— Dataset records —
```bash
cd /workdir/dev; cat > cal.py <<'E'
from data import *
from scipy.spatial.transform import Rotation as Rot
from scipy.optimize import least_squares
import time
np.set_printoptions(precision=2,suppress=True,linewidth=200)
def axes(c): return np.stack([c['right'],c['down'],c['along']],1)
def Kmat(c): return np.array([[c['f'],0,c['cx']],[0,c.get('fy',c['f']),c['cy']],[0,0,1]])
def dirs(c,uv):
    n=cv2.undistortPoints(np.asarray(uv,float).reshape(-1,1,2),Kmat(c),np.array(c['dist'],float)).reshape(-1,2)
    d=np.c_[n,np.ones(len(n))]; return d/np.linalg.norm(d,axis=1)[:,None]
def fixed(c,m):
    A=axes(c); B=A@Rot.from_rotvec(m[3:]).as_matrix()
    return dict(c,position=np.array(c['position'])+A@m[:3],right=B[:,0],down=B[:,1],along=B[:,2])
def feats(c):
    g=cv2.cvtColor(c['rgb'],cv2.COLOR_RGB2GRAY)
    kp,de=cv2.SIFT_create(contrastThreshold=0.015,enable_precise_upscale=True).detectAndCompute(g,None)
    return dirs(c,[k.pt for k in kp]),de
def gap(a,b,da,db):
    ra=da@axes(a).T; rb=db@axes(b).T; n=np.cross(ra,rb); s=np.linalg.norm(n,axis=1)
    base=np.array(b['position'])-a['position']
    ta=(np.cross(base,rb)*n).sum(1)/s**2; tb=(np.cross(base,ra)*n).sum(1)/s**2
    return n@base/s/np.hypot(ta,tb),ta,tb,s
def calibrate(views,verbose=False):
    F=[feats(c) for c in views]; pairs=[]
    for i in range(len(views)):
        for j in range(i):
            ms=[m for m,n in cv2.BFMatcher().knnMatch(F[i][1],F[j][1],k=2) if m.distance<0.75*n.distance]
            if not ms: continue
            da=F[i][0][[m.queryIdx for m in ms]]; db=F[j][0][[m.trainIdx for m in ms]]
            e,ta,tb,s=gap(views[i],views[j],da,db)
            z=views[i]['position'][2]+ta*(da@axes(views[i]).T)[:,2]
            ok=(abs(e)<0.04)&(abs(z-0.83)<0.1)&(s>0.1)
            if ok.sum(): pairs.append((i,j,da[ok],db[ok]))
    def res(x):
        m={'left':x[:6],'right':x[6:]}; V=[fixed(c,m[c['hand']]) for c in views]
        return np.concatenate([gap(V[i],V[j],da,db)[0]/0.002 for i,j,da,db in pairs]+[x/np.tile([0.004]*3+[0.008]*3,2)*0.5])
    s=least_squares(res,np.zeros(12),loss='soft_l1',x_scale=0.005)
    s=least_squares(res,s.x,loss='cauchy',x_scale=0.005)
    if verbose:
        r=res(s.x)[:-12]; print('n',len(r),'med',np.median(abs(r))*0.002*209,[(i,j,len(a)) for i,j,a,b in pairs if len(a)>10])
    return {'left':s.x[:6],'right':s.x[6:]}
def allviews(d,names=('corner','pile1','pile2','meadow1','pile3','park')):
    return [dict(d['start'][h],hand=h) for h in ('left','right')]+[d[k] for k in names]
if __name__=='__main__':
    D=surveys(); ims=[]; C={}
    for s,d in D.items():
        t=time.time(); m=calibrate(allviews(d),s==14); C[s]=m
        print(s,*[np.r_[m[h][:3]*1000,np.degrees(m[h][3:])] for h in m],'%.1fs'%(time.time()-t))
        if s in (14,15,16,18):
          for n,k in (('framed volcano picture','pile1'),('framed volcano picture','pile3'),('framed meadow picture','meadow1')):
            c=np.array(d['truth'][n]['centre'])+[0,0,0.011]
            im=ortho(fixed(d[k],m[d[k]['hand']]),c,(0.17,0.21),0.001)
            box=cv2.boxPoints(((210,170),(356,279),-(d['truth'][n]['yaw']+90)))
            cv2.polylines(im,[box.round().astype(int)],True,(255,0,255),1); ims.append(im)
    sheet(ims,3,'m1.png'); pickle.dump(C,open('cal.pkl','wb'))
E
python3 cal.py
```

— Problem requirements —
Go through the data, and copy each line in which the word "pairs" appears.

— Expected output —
    F=[feats(c) for c in views]; pairs=[]
            if ok.sum(): pairs.append((i,j,da[ok],db[ok]))
        return np.concatenate([gap(V[i],V[j],da,db)[0]/0.002 for i,j,da,db in pairs]+[x/np.tile([0.004]*3+[0.008]*3,2)*0.5])
        r=res(s.x)[:-12]; print('n',len(r),'med',np.median(abs(r))*0.002*209,[(i,j,len(a)) for i,j,a,b in pairs if len(a)>10])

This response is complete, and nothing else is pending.